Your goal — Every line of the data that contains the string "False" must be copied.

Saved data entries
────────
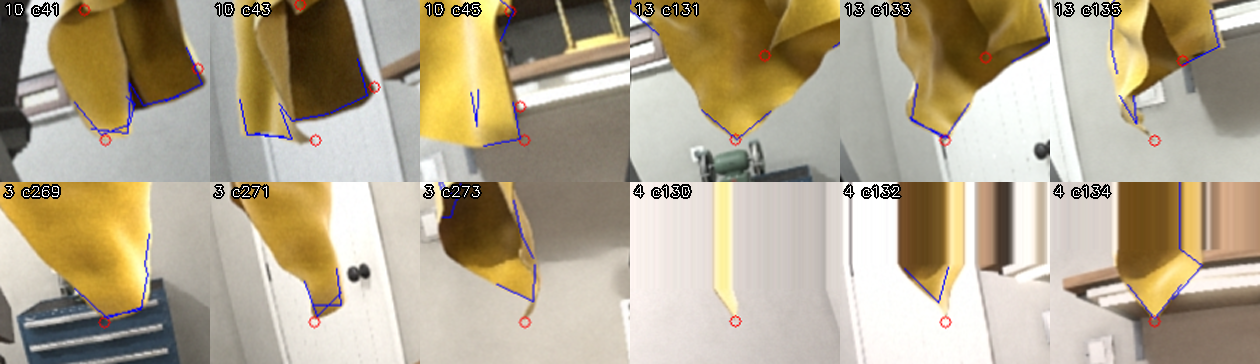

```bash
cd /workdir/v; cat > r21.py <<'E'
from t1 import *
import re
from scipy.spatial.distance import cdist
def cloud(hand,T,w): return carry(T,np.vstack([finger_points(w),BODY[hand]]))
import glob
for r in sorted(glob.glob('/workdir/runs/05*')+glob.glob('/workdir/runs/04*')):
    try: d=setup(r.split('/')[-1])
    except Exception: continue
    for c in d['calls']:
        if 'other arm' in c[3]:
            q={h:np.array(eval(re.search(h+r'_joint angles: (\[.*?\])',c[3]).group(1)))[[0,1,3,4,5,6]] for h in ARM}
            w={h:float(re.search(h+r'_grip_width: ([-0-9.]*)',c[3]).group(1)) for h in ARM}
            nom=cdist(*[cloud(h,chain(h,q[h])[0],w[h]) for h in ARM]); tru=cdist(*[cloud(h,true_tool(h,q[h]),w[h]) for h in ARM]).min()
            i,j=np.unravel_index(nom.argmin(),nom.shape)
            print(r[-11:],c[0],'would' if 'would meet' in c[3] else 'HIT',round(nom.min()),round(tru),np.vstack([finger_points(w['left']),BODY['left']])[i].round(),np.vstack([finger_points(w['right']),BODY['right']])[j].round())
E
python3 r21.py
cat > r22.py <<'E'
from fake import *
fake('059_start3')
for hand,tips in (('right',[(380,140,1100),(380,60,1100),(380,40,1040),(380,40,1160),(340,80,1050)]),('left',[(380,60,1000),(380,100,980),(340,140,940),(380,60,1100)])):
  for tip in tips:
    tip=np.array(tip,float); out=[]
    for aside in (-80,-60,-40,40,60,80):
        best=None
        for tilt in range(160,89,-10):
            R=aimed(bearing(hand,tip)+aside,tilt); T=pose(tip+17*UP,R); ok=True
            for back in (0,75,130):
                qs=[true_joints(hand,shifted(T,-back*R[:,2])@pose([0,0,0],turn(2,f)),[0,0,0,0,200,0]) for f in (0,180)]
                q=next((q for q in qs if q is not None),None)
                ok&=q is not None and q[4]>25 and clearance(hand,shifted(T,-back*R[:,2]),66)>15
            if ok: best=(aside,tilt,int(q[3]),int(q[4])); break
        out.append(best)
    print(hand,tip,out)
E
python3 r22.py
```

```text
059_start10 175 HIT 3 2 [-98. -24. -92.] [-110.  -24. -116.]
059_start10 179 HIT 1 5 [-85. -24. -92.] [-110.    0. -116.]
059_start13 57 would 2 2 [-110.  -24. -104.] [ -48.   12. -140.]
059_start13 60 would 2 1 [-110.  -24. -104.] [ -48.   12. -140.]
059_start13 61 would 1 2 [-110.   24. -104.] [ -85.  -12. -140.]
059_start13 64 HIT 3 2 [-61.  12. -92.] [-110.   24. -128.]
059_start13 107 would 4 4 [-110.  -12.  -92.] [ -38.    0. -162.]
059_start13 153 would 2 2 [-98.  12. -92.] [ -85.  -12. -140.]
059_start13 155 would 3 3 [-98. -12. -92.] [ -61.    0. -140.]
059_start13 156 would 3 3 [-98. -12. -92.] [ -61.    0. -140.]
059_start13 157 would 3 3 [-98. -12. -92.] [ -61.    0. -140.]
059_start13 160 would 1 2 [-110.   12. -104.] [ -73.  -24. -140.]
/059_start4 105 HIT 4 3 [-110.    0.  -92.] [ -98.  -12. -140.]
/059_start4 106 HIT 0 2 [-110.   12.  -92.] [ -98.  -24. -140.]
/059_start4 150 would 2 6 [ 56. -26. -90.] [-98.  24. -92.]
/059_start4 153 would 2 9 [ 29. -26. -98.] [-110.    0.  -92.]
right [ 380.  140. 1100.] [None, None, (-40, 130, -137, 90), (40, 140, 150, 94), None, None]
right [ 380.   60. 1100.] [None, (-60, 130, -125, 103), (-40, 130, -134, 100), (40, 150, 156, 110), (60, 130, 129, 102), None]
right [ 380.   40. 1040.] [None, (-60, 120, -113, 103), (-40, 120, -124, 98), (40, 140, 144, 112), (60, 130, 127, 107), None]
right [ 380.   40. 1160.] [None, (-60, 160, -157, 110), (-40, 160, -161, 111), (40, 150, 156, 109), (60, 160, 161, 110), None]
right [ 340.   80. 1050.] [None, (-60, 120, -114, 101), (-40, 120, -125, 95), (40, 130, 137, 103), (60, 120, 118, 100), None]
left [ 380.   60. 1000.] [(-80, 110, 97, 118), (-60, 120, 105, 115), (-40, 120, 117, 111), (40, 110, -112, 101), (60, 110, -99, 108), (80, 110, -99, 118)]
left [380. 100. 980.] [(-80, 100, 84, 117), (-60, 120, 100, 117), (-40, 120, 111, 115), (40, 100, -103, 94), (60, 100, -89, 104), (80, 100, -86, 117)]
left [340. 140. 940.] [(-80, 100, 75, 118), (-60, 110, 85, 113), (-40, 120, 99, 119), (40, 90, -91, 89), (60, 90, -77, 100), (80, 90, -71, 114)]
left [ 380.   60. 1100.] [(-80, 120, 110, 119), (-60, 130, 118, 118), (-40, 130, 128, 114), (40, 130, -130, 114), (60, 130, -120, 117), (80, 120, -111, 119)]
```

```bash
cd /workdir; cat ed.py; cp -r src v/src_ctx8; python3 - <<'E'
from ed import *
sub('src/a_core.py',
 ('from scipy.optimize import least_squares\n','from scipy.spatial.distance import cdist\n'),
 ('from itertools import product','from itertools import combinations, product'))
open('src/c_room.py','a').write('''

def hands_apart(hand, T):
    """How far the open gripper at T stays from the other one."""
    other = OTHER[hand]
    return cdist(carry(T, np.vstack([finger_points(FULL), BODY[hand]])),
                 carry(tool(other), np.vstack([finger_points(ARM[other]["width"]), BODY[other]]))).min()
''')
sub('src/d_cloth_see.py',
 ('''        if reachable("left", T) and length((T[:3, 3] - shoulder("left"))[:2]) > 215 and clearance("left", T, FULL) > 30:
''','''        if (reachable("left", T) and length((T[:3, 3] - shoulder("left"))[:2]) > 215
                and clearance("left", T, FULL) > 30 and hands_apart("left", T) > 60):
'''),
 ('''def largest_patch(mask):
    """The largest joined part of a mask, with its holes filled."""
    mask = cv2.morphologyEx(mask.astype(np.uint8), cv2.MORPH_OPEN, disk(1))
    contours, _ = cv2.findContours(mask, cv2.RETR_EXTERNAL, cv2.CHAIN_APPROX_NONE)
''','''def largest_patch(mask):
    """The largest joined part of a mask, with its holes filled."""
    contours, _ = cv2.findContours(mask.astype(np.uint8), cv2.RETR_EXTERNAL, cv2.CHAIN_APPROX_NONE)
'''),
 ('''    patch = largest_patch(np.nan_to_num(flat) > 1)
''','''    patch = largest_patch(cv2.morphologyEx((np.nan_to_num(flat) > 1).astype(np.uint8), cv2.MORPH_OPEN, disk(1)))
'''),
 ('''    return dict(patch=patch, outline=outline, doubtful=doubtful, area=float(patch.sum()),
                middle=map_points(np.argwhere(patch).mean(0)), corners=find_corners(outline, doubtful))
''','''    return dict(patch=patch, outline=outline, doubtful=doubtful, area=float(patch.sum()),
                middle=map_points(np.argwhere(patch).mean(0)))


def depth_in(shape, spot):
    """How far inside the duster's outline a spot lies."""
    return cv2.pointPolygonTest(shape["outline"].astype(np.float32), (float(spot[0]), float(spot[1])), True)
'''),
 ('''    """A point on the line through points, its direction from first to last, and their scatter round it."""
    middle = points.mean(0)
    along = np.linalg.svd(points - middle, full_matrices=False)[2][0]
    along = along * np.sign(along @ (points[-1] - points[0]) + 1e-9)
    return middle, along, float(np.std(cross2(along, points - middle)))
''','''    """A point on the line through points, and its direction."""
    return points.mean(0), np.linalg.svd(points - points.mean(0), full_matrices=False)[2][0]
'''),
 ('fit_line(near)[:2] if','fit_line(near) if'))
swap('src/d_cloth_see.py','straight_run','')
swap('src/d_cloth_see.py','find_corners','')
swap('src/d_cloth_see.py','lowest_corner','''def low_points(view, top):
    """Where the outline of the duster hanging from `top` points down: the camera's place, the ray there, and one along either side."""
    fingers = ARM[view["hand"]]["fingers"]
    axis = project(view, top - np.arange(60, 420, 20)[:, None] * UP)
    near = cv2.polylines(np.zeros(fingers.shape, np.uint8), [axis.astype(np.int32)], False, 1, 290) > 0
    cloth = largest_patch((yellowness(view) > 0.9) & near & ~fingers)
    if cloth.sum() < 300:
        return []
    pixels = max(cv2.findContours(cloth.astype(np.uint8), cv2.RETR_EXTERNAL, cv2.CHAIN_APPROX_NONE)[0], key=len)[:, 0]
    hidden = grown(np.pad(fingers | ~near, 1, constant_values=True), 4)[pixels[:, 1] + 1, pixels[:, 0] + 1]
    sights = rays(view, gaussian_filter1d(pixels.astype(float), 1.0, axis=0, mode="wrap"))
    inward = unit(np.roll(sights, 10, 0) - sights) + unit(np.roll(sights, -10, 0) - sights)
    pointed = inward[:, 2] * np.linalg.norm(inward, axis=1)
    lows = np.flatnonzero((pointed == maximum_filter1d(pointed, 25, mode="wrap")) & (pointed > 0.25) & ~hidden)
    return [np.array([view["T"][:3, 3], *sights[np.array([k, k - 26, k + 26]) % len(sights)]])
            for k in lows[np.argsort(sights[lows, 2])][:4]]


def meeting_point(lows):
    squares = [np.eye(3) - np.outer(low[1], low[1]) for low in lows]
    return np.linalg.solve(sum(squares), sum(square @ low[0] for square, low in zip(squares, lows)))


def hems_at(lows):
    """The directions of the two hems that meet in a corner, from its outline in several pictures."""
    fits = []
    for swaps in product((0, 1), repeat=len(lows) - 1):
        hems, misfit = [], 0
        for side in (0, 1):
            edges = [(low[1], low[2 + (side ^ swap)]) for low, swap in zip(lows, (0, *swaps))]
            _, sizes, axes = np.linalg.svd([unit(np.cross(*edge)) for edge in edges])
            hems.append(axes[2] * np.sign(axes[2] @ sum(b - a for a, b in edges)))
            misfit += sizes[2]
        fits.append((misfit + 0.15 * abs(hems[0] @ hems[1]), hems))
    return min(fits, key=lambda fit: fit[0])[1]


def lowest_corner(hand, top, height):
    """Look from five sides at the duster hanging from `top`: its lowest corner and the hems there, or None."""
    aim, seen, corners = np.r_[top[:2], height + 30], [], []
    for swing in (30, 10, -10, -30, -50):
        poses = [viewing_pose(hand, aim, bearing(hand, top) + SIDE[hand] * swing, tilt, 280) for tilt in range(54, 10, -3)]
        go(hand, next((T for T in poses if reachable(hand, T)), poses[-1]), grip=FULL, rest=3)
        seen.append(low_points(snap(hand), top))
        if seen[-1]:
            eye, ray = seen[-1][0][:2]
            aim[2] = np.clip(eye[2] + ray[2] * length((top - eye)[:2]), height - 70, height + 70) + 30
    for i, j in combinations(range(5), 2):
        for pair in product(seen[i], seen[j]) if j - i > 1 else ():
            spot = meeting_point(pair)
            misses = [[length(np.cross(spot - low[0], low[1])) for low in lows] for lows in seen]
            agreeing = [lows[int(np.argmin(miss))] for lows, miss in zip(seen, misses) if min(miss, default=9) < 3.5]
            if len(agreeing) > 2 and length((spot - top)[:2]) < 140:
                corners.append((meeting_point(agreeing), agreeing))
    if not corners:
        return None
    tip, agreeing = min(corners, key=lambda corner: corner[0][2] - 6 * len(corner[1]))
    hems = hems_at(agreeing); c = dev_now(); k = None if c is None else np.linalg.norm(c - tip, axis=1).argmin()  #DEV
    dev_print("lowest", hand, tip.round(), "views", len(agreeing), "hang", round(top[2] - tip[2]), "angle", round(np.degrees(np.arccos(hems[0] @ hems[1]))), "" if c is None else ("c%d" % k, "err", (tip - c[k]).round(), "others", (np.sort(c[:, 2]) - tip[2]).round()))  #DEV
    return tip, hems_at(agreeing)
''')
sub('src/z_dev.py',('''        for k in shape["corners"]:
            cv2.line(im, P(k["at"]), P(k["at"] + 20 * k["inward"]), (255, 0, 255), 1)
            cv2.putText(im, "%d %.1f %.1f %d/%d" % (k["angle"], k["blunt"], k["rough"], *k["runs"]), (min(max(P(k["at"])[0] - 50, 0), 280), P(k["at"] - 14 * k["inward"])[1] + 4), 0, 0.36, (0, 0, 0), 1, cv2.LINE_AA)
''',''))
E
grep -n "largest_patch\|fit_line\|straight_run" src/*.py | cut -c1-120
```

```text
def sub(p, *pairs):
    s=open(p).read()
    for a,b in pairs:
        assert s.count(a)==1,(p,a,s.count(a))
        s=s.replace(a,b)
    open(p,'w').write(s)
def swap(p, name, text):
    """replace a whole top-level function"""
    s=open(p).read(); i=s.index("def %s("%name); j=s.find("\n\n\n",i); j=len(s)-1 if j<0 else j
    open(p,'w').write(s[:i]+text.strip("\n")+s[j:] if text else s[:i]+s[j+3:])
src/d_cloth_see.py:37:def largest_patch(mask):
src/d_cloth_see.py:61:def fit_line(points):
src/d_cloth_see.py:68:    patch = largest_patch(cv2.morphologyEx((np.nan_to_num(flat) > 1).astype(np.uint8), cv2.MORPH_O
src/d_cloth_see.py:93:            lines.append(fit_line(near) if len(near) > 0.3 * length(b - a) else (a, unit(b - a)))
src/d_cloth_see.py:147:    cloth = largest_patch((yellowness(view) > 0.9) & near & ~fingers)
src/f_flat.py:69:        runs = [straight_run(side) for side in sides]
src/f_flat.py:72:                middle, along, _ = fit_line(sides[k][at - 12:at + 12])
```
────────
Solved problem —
    along = np.linalg.svd(points - middle, full_matrices=False)[2][0]
    return points.mean(0), np.linalg.svd(points - points.mean(0), full_matrices=False)[2][0]
    near = cv2.polylines(np.zeros(fingers.shape, np.uint8), [axis.astype(np.int32)], False, 1, 290) > 0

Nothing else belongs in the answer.